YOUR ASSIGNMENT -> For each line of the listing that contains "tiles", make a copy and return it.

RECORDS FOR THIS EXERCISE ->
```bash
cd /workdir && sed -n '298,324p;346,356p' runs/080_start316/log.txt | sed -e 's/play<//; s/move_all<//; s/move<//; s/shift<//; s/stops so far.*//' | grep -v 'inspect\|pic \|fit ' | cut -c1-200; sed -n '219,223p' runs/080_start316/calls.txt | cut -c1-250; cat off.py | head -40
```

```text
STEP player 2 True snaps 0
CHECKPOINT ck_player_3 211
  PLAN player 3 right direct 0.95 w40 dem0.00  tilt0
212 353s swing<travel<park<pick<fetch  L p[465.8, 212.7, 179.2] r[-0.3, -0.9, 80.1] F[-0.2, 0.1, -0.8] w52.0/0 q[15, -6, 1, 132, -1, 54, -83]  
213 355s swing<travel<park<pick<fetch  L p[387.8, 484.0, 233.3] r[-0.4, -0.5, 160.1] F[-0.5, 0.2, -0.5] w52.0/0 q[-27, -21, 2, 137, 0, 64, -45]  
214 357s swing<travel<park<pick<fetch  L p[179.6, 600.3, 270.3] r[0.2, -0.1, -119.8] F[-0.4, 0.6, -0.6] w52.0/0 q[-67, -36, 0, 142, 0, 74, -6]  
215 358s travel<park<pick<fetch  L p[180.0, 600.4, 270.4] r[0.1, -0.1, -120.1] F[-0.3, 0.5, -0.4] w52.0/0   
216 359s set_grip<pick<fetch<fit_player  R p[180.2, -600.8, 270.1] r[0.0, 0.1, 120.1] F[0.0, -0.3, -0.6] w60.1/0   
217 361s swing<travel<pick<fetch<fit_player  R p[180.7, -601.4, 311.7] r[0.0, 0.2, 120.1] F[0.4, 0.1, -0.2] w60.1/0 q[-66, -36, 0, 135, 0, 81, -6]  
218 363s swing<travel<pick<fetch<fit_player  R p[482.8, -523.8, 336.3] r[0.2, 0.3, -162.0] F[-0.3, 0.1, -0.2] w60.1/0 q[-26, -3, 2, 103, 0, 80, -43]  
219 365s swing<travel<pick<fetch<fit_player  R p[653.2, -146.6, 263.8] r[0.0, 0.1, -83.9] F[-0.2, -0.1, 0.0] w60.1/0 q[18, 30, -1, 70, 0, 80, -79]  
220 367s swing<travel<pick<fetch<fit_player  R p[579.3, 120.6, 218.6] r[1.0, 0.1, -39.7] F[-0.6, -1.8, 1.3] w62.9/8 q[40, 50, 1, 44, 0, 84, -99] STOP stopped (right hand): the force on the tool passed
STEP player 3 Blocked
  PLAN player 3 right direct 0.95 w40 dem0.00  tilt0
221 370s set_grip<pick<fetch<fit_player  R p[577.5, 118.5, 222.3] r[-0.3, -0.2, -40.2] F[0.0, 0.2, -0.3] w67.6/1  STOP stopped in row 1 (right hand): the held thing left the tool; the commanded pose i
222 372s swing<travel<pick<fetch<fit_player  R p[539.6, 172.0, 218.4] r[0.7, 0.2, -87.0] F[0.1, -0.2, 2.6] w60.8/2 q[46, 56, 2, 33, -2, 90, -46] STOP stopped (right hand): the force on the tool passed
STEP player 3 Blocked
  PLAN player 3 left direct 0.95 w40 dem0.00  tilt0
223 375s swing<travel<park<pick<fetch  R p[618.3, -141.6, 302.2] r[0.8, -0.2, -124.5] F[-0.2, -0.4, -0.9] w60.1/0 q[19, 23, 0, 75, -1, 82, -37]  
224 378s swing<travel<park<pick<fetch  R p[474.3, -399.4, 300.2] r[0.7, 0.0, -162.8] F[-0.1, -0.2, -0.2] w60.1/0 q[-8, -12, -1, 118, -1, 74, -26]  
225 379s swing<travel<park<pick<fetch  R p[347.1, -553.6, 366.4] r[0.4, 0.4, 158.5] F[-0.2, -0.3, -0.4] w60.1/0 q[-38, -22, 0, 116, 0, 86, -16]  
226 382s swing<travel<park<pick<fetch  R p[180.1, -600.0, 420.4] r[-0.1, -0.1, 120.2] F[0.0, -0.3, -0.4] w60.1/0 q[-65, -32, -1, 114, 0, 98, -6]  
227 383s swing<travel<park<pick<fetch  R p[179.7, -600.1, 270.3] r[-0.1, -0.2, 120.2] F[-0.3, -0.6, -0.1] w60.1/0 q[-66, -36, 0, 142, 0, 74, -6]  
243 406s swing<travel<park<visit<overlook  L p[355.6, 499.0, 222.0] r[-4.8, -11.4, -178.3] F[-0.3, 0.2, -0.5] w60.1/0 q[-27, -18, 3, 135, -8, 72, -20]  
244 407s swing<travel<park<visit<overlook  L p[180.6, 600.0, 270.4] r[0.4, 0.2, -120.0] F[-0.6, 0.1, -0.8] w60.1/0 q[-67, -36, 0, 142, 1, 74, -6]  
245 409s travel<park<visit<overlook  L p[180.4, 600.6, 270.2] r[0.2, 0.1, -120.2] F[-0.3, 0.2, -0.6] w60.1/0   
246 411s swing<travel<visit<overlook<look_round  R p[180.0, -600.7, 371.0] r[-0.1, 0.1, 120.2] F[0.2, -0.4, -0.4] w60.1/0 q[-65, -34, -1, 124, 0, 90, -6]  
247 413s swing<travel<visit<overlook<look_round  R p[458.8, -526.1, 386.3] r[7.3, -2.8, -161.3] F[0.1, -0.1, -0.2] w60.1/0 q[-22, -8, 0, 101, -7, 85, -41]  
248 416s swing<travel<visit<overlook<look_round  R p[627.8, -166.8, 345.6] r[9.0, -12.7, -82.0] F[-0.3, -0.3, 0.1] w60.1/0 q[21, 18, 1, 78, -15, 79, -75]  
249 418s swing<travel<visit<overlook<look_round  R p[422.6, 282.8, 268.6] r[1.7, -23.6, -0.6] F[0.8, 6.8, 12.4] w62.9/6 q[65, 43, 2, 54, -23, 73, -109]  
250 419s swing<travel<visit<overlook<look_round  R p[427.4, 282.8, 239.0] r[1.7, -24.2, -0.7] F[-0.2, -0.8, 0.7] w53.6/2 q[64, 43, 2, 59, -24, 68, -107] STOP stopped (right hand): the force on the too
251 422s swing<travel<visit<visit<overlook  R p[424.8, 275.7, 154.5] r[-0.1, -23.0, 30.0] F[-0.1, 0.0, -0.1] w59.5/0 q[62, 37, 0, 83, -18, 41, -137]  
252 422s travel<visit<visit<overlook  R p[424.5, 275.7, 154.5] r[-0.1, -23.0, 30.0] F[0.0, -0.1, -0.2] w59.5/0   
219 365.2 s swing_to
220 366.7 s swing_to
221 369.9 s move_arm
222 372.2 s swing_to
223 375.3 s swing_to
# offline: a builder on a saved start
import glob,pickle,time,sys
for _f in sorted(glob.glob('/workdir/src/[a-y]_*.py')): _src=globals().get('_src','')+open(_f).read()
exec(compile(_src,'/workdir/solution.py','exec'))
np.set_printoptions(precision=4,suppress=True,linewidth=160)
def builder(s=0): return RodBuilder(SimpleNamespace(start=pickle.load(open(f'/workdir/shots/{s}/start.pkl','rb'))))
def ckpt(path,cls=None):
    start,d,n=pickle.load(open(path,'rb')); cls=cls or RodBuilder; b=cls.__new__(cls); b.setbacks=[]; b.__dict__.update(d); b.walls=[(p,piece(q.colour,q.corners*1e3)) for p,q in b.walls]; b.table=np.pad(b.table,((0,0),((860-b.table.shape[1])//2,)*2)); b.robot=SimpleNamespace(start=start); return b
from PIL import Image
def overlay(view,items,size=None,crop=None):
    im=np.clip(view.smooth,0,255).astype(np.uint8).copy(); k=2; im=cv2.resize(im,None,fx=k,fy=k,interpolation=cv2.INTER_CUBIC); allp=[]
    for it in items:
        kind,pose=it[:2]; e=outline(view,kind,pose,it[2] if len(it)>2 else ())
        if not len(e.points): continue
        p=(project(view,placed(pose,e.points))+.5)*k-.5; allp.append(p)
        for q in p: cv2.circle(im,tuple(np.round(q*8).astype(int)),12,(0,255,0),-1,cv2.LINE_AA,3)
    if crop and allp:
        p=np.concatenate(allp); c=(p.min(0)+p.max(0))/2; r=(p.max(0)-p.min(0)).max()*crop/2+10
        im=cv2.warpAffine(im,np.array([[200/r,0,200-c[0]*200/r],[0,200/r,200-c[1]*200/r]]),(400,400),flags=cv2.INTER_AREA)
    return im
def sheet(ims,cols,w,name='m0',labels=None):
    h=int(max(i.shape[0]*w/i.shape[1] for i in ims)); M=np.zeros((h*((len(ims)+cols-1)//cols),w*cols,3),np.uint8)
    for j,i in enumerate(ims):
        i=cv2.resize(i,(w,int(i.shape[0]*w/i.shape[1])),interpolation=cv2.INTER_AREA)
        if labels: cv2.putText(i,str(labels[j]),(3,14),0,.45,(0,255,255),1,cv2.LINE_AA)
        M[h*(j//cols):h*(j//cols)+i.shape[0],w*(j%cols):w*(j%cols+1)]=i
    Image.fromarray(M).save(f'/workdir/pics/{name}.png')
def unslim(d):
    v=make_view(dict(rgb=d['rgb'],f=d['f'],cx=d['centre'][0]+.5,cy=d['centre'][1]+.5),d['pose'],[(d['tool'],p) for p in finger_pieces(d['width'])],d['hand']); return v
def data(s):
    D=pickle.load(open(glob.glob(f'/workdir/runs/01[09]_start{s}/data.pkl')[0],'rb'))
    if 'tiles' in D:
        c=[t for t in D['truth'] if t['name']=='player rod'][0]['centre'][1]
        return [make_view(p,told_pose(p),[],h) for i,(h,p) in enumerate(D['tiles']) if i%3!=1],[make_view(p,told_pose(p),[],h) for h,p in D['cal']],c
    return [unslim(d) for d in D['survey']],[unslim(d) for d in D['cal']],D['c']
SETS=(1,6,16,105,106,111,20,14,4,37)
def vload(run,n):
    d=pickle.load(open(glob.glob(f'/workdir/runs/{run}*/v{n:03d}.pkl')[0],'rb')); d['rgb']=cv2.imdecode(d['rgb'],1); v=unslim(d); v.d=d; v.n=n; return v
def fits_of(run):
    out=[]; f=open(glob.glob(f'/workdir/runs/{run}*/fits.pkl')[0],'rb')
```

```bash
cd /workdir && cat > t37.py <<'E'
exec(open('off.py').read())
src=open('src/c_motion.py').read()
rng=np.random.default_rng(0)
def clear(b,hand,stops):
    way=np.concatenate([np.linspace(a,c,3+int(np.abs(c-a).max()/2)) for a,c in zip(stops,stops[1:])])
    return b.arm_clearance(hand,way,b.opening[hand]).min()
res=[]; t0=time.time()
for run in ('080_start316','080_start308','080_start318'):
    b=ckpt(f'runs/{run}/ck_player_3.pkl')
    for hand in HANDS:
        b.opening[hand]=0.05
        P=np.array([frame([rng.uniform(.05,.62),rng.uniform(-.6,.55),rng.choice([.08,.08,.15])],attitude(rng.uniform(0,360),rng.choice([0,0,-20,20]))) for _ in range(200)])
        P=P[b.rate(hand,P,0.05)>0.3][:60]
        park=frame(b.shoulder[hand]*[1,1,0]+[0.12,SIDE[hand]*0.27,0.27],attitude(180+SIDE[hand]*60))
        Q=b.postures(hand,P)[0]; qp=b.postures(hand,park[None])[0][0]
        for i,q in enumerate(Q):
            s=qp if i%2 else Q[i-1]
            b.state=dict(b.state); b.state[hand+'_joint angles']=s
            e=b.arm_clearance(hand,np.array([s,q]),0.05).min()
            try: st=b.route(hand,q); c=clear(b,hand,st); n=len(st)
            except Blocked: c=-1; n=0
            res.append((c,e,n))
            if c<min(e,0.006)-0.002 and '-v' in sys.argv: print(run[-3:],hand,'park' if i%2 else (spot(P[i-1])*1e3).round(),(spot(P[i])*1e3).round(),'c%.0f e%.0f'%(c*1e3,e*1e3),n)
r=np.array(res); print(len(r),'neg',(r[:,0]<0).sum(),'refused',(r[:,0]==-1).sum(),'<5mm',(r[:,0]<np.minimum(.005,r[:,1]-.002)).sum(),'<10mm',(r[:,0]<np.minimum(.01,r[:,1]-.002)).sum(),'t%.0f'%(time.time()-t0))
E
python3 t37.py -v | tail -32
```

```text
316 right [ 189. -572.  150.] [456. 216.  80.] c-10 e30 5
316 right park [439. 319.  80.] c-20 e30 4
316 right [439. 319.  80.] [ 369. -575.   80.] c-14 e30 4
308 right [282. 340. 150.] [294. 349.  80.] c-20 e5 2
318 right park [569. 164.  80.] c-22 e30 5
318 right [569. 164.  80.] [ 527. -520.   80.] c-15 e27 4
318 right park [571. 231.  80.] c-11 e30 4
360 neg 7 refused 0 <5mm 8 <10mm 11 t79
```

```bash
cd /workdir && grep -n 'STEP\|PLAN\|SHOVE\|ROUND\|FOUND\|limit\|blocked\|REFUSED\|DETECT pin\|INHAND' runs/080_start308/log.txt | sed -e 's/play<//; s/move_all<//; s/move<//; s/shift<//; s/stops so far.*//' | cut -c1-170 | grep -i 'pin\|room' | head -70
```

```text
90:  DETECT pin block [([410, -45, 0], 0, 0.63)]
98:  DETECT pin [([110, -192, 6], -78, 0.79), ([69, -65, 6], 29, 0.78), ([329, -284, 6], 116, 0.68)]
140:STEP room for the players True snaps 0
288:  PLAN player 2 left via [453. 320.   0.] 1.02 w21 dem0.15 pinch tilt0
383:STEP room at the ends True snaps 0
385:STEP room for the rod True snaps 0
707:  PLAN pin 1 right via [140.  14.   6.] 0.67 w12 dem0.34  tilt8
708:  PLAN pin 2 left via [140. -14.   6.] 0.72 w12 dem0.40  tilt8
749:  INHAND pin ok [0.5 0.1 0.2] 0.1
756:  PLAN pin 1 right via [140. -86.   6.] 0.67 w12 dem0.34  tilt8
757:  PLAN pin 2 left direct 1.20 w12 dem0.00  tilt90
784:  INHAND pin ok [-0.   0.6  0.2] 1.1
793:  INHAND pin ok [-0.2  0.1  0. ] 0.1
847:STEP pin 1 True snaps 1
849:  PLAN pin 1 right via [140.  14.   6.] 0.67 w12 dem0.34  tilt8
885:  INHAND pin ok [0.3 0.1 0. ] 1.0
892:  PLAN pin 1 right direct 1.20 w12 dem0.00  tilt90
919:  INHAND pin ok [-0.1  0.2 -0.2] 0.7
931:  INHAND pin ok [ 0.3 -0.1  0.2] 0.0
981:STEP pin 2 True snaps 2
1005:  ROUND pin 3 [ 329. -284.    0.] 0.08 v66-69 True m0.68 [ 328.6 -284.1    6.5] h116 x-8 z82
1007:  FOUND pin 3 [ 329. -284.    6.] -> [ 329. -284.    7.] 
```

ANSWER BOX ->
    if 'tiles' in D:
        return [make_view(p,told_pose(p),[],h) for i,(h,p) in enumerate(D['tiles']) if i%3!=1],[make_view(p,told_pose(p),[],h) for h,p in D['cal']],c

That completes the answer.